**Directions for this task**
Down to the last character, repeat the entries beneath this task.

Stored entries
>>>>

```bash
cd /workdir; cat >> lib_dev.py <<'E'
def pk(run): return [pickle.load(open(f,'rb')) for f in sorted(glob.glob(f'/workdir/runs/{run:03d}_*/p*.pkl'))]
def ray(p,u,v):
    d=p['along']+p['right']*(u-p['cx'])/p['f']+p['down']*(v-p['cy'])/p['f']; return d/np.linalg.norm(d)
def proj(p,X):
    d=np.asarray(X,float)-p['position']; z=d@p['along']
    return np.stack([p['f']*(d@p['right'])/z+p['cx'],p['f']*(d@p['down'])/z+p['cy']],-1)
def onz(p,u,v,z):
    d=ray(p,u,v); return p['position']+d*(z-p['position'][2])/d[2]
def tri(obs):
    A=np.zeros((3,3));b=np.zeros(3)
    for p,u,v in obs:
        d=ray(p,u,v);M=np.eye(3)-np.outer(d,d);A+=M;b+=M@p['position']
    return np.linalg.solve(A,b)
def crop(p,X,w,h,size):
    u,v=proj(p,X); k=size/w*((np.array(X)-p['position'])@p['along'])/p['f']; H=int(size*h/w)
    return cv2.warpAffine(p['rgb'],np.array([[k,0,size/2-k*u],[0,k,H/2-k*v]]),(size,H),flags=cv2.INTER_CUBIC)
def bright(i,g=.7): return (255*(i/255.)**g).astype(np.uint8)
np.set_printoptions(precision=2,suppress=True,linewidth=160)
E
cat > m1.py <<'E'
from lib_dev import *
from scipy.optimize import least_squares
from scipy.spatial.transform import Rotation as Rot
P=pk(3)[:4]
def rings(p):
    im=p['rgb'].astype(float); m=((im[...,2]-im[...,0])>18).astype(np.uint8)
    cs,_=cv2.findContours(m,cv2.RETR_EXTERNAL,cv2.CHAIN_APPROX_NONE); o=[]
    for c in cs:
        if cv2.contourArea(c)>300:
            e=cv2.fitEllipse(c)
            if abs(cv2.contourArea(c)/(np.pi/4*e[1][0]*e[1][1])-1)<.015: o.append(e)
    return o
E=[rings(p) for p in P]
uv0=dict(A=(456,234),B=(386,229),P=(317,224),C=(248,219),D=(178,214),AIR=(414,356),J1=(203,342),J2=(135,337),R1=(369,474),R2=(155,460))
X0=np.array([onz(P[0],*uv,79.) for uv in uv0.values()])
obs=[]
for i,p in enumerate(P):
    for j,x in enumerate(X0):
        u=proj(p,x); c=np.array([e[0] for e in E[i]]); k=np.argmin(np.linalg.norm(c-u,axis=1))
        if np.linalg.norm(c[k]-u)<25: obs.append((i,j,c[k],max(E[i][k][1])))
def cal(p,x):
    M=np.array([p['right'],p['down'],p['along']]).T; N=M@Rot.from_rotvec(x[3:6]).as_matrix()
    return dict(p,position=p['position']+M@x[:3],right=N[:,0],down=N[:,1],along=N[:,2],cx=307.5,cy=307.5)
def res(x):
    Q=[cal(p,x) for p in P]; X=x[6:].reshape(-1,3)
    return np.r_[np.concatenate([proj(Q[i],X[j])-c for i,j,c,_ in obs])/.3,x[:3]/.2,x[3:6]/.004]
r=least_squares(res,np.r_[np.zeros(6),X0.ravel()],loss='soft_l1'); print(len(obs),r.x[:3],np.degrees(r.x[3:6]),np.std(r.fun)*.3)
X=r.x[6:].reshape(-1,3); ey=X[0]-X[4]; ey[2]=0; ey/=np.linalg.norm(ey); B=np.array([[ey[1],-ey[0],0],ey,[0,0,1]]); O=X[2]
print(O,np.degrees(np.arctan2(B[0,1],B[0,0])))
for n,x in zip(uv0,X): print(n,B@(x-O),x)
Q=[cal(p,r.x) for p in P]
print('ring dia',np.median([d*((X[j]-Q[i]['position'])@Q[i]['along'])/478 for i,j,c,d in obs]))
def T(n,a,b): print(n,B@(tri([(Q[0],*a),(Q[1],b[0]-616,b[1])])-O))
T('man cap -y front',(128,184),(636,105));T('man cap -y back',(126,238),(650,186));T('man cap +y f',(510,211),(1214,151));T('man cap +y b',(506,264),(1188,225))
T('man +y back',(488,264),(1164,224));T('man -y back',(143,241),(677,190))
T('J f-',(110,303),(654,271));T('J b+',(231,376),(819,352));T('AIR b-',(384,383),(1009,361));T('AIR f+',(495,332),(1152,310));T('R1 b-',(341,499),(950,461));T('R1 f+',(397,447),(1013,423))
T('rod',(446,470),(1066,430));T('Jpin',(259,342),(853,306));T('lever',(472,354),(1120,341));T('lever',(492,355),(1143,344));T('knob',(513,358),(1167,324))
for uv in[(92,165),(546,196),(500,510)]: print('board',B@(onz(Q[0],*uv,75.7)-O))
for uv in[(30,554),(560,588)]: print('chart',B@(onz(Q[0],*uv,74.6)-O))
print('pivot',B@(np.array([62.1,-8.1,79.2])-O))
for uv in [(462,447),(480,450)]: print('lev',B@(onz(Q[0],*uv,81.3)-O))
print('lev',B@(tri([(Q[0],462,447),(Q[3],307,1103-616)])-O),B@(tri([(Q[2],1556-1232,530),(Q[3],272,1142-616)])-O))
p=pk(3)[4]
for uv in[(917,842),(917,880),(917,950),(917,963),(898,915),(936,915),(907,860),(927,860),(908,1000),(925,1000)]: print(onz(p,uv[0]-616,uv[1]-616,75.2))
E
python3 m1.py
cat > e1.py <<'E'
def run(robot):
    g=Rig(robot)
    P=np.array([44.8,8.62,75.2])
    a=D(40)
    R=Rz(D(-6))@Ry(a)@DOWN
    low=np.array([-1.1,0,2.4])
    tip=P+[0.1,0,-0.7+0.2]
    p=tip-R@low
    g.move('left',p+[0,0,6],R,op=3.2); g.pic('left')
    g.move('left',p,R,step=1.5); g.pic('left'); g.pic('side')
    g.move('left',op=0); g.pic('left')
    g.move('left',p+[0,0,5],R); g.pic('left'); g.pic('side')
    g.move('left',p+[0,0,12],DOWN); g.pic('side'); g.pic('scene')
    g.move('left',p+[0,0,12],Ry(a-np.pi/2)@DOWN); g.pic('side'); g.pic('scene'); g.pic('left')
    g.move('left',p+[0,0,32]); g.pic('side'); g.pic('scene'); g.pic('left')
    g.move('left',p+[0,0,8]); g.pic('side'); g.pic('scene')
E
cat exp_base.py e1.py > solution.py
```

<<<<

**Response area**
```bash
cd /workdir; cat >> lib_dev.py <<'E'
def pk(run): return [pickle.load(open(f,'rb')) for f in sorted(glob.glob(f'/workdir/runs/{run:03d}_*/p*.pkl'))]
def ray(p,u,v):
    d=p['along']+p['right']*(u-p['cx'])/p['f']+p['down']*(v-p['cy'])/p['f']; return d/np.linalg.norm(d)
def proj(p,X):
    d=np.asarray(X,float)-p['position']; z=d@p['along']
    return np.stack([p['f']*(d@p['right'])/z+p['cx'],p['f']*(d@p['down'])/z+p['cy']],-1)
def onz(p,u,v,z):
    d=ray(p,u,v); return p['position']+d*(z-p['position'][2])/d[2]
def tri(obs):
    A=np.zeros((3,3));b=np.zeros(3)
    for p,u,v in obs:
        d=ray(p,u,v);M=np.eye(3)-np.outer(d,d);A+=M;b+=M@p['position']
    return np.linalg.solve(A,b)
def crop(p,X,w,h,size):
    u,v=proj(p,X); k=size/w*((np.array(X)-p['position'])@p['along'])/p['f']; H=int(size*h/w)
    return cv2.warpAffine(p['rgb'],np.array([[k,0,size/2-k*u],[0,k,H/2-k*v]]),(size,H),flags=cv2.INTER_CUBIC)
def bright(i,g=.7): return (255*(i/255.)**g).astype(np.uint8)
np.set_printoptions(precision=2,suppress=True,linewidth=160)
E
cat > m1.py <<'E'
from lib_dev import *
from scipy.optimize import least_squares
from scipy.spatial.transform import Rotation as Rot
P=pk(3)[:4]
def rings(p):
    im=p['rgb'].astype(float); m=((im[...,2]-im[...,0])>18).astype(np.uint8)
    cs,_=cv2.findContours(m,cv2.RETR_EXTERNAL,cv2.CHAIN_APPROX_NONE); o=[]
    for c in cs:
        if cv2.contourArea(c)>300:
            e=cv2.fitEllipse(c)
            if abs(cv2.contourArea(c)/(np.pi/4*e[1][0]*e[1][1])-1)<.015: o.append(e)
    return o
E=[rings(p) for p in P]
uv0=dict(A=(456,234),B=(386,229),P=(317,224),C=(248,219),D=(178,214),AIR=(414,356),J1=(203,342),J2=(135,337),R1=(369,474),R2=(155,460))
X0=np.array([onz(P[0],*uv,79.) for uv in uv0.values()])
obs=[]
for i,p in enumerate(P):
    for j,x in enumerate(X0):
        u=proj(p,x); c=np.array([e[0] for e in E[i]]); k=np.argmin(np.linalg.norm(c-u,axis=1))
        if np.linalg.norm(c[k]-u)<25: obs.append((i,j,c[k],max(E[i][k][1])))
def cal(p,x):
    M=np.array([p['right'],p['down'],p['along']]).T; N=M@Rot.from_rotvec(x[3:6]).as_matrix()
    return dict(p,position=p['position']+M@x[:3],right=N[:,0],down=N[:,1],along=N[:,2],cx=307.5,cy=307.5)
def res(x):
    Q=[cal(p,x) for p in P]; X=x[6:].reshape(-1,3)
    return np.r_[np.concatenate([proj(Q[i],X[j])-c for i,j,c,_ in obs])/.3,x[:3]/.2,x[3:6]/.004]
r=least_squares(res,np.r_[np.zeros(6),X0.ravel()],loss='soft_l1'); print(len(obs),r.x[:3],np.degrees(r.x[3:6]),np.std(r.fun)*.3)
X=r.x[6:].reshape(-1,3); ey=X[0]-X[4]; ey[2]=0; ey/=np.linalg.norm(ey); B=np.array([[ey[1],-ey[0],0],ey,[0,0,1]]); O=X[2]
print(O,np.degrees(np.arctan2(B[0,1],B[0,0])))
for n,x in zip(uv0,X): print(n,B@(x-O),x)
Q=[cal(p,r.x) for p in P]
print('ring dia',np.median([d*((X[j]-Q[i]['position'])@Q[i]['along'])/478 for i,j,c,d in obs]))
def T(n,a,b): print(n,B@(tri([(Q[0],*a),(Q[1],b[0]-616,b[1])])-O))
T('man cap -y front',(128,184),(636,105));T('man cap -y back',(126,238),(650,186));T('man cap +y f',(510,211),(1214,151));T('man cap +y b',(506,264),(1188,225))
T('man +y back',(488,264),(1164,224));T('man -y back',(143,241),(677,190))
T('J f-',(110,303),(654,271));T('J b+',(231,376),(819,352));T('AIR b-',(384,383),(1009,361));T('AIR f+',(495,332),(1152,310));T('R1 b-',(341,499),(950,461));T('R1 f+',(397,447),(1013,423))
T('rod',(446,470),(1066,430));T('Jpin',(259,342),(853,306));T('lever',(472,354),(1120,341));T('lever',(492,355),(1143,344));T('knob',(513,358),(1167,324))
for uv in[(92,165),(546,196),(500,510)]: print('board',B@(onz(Q[0],*uv,75.7)-O))
for uv in[(30,554),(560,588)]: print('chart',B@(onz(Q[0],*uv,74.6)-O))
print('pivot',B@(np.array([62.1,-8.1,79.2])-O))
for uv in [(462,447),(480,450)]: print('lev',B@(onz(Q[0],*uv,81.3)-O))
print('lev',B@(tri([(Q[0],462,447),(Q[3],307,1103-616)])-O),B@(tri([(Q[2],1556-1232,530),(Q[3],272,1142-616)])-O))
p=pk(3)[4]
for uv in[(917,842),(917,880),(917,950),(917,963),(898,915),(936,915),(907,860),(927,860),(908,1000),(925,1000)]: print(onz(p,uv[0]-616,uv[1]-616,75.2))
E
python3 m1.py
cat > e1.py <<'E'
def run(robot):
    g=Rig(robot)
    P=np.array([44.8,8.62,75.2])
    a=D(40)
    R=Rz(D(-6))@Ry(a)@DOWN
    low=np.array([-1.1,0,2.4])
    tip=P+[0.1,0,-0.7+0.2]
    p=tip-R@low
    g.move('left',p+[0,0,6],R,op=3.2); g.pic('left')
    g.move('left',p,R,step=1.5); g.pic('left'); g.pic('side')
    g.move('left',op=0); g.pic('left')
    g.move('left',p+[0,0,5],R); g.pic('left'); g.pic('side')
    g.move('left',p+[0,0,12],DOWN); g.pic('side'); g.pic('scene')
    g.move('left',p+[0,0,12],Ry(a-np.pi/2)@DOWN); g.pic('side'); g.pic('scene'); g.pic('left')
    g.move('left',p+[0,0,32]); g.pic('side'); g.pic('scene'); g.pic('left')
    g.move('left',p+[0,0,8]); g.pic('side'); g.pic('scene')
E
cat exp_base.py e1.py > solution.py
```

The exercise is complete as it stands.